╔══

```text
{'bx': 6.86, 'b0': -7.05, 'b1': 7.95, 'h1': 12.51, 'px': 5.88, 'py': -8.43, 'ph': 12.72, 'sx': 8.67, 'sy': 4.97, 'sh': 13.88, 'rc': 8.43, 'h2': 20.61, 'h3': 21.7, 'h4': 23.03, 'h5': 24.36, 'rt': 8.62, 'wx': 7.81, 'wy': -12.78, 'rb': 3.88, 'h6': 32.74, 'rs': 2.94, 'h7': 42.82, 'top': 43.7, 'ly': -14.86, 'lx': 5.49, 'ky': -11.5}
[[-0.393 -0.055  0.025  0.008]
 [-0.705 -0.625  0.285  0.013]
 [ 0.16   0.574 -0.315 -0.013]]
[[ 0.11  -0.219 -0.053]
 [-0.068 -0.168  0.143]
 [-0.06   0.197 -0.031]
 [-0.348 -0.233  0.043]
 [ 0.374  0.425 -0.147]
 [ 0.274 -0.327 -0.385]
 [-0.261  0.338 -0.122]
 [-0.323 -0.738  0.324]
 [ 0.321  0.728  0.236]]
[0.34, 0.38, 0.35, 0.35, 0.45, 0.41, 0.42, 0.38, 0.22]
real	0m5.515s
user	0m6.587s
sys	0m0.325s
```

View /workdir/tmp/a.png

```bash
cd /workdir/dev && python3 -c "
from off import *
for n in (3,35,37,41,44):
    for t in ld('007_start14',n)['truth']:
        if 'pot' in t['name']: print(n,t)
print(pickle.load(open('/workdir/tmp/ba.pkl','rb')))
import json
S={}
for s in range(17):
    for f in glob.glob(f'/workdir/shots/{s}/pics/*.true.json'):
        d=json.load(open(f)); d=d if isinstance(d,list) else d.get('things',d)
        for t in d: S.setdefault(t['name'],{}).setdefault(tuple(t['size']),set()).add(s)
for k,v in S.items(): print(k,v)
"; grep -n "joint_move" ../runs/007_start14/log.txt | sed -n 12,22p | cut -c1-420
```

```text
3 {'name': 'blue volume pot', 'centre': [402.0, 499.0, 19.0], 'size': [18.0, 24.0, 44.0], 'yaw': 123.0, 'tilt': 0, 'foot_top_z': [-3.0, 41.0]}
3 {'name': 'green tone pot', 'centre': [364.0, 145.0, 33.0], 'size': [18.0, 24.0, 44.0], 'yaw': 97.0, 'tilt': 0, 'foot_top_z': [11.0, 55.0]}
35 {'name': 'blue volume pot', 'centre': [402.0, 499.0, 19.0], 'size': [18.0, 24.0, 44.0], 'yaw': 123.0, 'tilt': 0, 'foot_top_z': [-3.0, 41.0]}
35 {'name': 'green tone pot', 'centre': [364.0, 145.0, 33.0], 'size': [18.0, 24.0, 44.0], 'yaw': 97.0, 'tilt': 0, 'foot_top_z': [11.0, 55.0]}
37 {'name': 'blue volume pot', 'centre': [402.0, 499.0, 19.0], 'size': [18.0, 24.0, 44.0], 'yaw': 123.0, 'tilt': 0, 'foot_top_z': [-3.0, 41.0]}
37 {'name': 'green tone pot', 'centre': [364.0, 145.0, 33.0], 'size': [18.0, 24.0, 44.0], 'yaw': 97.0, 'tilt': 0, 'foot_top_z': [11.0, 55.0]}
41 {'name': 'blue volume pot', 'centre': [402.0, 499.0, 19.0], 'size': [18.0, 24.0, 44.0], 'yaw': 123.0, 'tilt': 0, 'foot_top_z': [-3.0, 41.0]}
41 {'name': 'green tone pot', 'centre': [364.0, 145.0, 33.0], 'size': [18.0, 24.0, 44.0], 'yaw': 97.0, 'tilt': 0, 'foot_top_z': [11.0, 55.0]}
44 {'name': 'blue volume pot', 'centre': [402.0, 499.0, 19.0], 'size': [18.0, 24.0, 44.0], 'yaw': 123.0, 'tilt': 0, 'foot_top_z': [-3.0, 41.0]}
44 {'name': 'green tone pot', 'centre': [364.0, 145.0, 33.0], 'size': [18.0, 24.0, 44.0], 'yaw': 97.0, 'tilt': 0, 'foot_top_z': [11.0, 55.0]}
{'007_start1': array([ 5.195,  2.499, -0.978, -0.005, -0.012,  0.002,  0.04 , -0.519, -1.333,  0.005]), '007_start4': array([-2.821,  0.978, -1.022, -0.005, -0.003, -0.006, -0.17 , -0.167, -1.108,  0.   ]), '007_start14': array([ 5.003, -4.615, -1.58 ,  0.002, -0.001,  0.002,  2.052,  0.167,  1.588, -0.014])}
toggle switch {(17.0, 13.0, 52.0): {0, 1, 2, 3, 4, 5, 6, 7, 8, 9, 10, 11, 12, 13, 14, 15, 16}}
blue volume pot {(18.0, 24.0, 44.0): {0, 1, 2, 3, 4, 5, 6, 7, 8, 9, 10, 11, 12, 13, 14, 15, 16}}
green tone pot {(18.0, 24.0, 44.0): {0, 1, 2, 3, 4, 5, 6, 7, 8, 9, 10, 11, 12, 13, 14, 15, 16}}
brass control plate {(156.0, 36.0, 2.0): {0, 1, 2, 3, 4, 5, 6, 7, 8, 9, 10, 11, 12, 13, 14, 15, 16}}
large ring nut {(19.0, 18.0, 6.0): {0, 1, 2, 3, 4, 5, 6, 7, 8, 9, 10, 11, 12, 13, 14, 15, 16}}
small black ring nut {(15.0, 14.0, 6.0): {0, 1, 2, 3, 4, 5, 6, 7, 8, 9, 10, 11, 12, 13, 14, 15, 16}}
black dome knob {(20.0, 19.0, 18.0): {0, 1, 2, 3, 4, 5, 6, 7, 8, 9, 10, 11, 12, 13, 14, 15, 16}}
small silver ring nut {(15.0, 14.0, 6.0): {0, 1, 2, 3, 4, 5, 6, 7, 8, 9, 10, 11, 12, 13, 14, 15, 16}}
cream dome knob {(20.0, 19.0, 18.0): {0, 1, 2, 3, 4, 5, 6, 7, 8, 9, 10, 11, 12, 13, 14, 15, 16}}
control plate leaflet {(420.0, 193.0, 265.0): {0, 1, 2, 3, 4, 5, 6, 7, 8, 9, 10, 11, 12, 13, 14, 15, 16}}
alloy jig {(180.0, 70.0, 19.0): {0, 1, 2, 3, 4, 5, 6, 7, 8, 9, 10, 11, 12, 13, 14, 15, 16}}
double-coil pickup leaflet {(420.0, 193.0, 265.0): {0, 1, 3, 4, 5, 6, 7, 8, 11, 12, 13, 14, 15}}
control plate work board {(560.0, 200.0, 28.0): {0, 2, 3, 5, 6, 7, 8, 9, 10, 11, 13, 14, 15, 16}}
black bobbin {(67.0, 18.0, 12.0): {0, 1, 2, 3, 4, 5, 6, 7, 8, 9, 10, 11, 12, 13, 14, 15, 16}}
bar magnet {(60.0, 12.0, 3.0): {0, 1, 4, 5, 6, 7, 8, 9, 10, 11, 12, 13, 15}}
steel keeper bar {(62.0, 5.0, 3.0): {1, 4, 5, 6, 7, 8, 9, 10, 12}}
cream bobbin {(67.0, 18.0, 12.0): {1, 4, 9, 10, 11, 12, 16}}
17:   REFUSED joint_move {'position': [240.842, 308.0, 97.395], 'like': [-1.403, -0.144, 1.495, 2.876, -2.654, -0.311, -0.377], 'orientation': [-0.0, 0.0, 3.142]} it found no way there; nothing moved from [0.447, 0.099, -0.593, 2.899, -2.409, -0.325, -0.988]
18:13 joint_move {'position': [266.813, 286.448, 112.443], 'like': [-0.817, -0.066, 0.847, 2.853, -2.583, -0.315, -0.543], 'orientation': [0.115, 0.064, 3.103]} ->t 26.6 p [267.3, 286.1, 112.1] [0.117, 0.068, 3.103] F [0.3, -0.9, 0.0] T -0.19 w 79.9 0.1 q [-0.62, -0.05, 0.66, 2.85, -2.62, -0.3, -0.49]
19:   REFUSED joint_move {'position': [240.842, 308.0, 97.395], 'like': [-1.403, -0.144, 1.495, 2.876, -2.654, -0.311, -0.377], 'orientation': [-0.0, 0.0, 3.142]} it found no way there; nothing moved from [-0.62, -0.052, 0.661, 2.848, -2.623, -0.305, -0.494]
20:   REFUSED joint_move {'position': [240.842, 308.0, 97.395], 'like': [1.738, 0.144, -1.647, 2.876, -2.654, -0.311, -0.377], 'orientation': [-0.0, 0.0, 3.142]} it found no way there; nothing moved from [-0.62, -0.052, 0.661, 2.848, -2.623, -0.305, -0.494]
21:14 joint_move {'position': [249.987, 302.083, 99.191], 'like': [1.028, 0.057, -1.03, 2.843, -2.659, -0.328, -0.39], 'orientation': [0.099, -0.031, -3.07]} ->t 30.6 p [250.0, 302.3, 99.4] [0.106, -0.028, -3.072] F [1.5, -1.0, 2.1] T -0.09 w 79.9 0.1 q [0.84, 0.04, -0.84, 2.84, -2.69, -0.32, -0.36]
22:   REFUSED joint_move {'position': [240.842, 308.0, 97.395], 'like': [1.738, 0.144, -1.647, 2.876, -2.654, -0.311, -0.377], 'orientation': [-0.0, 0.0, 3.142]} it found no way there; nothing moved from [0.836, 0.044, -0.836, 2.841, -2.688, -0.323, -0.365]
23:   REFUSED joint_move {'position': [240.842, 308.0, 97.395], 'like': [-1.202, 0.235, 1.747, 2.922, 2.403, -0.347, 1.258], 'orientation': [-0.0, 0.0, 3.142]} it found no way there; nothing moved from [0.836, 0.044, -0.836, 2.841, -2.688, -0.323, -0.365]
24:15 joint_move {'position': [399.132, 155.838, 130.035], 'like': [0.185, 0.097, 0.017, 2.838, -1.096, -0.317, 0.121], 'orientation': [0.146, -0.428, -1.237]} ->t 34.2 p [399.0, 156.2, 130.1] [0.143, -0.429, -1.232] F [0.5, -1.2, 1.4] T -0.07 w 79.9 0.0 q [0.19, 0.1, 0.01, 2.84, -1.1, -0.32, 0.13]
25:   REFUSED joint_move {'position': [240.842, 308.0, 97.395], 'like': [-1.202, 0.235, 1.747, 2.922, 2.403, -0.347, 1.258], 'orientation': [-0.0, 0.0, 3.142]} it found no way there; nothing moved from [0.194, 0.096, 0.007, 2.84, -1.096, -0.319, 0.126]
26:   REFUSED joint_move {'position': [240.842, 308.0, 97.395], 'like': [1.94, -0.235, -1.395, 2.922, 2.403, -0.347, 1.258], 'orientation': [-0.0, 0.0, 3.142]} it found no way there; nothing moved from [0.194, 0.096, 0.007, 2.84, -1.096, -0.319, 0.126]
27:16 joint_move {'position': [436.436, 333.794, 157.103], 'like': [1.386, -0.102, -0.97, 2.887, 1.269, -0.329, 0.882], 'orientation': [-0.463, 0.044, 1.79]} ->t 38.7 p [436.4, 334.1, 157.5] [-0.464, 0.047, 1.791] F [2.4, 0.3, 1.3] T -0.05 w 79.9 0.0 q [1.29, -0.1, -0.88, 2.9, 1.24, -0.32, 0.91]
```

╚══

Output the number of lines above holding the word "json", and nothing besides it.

3